Al margen de toda mezquindad conceptual, es válido reconocer que los Derechos Humanos sentaron sus bases mucho antes del siglo XX. Para aquellos tiempos ya los españoles acuñaban la idea en desarrollo de que “la soberanía, el poder político y económico tiene sus límites y esos límites son, primordialmente, los derechos naturales de los individuos”.

Desde un punto de vista más relacional, los derechos humanos se han definido como las condiciones que permiten crear una relación integrada entre la persona y la sociedad, que permita a los individuos ser personas jurídicas, identificándose consigo mismos y con los demás.
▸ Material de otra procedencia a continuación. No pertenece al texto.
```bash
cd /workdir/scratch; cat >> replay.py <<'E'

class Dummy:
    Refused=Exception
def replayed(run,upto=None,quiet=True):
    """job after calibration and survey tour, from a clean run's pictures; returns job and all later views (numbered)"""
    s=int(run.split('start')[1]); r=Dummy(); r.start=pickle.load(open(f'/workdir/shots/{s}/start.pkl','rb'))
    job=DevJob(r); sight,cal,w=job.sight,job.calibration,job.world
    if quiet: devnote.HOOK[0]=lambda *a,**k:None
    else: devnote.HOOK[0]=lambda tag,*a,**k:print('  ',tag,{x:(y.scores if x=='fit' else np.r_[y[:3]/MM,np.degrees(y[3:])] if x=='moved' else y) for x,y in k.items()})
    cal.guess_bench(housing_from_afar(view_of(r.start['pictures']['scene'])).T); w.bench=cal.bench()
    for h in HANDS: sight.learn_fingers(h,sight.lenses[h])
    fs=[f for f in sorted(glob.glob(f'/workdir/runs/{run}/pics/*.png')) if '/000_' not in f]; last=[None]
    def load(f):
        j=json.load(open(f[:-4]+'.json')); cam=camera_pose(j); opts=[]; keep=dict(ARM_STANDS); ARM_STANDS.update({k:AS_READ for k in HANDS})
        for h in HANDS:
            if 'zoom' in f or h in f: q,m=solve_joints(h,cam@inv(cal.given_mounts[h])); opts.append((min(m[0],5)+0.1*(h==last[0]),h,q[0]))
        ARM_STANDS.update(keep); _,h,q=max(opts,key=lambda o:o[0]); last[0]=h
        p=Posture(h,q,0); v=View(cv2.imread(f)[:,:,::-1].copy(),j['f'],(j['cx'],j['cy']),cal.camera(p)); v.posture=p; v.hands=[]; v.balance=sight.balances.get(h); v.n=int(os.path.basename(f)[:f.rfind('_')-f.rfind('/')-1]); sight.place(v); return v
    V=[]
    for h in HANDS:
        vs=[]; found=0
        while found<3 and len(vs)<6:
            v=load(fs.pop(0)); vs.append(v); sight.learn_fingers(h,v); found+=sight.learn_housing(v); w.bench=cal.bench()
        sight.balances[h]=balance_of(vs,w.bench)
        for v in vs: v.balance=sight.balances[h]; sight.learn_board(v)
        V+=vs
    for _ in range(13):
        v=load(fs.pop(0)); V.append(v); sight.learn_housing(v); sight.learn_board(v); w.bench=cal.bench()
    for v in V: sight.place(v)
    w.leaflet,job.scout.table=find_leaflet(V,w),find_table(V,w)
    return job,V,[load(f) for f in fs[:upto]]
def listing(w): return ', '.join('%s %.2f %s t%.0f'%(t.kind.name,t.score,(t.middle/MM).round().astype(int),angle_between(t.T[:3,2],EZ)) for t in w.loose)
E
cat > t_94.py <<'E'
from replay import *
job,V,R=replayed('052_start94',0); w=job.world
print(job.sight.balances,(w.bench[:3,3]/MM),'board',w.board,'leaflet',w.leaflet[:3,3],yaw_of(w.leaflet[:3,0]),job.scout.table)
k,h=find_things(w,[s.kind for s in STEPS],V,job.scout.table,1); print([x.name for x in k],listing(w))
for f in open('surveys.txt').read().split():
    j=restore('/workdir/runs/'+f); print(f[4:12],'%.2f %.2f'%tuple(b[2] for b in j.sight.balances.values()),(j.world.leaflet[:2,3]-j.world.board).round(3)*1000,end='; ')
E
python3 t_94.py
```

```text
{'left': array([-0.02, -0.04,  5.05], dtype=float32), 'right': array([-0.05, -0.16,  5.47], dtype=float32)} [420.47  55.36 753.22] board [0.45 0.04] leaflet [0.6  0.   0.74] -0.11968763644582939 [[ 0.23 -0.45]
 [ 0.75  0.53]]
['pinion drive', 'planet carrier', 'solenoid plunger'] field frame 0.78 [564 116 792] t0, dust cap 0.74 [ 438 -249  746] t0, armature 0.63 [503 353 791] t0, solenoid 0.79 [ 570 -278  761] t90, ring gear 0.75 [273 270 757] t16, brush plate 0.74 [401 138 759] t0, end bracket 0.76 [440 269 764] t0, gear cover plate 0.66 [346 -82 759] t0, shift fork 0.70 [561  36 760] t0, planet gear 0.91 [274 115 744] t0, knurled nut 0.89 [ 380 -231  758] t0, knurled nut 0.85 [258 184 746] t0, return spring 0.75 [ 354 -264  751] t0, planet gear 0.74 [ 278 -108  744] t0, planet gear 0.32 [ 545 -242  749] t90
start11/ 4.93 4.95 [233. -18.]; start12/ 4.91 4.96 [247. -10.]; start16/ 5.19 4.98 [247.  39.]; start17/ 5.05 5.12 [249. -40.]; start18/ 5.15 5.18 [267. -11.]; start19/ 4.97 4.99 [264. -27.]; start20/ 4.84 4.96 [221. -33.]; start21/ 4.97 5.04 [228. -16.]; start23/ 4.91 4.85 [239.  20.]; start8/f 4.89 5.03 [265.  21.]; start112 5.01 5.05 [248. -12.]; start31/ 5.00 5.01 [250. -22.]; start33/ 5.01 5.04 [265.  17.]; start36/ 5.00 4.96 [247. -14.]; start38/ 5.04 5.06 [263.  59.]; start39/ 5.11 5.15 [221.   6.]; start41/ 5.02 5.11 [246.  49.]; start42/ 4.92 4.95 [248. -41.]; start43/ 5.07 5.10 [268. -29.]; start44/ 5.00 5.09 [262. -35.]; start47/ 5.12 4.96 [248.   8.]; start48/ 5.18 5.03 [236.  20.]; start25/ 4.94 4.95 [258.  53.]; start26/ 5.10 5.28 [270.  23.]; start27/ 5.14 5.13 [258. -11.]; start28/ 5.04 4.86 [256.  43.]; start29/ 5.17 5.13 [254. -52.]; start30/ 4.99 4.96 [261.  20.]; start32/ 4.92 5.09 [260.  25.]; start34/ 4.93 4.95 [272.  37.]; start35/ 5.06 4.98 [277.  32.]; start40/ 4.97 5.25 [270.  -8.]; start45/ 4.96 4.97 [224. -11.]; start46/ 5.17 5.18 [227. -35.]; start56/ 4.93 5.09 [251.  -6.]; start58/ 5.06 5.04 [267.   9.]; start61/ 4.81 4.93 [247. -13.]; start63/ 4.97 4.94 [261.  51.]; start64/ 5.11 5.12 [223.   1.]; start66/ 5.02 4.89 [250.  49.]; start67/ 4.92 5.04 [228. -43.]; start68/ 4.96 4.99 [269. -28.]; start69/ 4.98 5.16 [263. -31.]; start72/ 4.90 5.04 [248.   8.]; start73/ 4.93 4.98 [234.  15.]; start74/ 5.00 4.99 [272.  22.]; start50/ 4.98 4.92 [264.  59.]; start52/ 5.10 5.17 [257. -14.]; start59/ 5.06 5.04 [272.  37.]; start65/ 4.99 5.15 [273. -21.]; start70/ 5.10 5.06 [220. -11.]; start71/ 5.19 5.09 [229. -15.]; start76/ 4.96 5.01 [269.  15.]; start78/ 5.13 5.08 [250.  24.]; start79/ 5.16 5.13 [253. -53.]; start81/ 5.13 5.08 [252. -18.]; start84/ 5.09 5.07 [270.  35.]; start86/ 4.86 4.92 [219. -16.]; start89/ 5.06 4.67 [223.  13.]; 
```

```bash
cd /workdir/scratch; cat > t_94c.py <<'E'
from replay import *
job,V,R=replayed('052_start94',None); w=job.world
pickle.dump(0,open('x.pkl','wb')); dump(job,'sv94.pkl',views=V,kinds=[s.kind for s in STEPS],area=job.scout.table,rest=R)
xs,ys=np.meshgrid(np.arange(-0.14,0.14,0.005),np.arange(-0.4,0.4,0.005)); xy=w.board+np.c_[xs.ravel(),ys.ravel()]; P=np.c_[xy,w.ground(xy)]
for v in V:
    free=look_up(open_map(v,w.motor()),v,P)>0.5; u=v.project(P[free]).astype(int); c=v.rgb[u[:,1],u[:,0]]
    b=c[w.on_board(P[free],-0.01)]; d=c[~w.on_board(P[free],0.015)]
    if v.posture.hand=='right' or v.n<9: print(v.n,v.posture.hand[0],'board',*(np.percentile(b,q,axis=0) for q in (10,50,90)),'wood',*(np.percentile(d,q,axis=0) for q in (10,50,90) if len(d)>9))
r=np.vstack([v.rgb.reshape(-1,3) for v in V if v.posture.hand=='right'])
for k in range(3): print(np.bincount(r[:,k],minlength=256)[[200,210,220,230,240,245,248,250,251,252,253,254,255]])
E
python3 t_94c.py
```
Ya en el siglo XXI, surge la Declaración Universal de los Derechos Humanos Emergentes (DUDHE), de un proceso de diálogo de diversos componentes de la sociedad civil, organizado por el Instituto de Derechos Humanos de Cataluña en el marco del Foro Universal de las Culturas, Barcelona 2004.

Para este tiempo, los derechos humanos emergentes incorporan una nueva concepción de la participación de la sociedad civil, dando voz a organizaciones y agrupaciones nacionales e internacionales que tradicionalmente no han tenido presencia en la configuración de las normas jurídicas, como las ONG, los movimientos sociales y las ciudades, frente a los retos sociales, políticos y tecnológicos que plantea la sociedad global.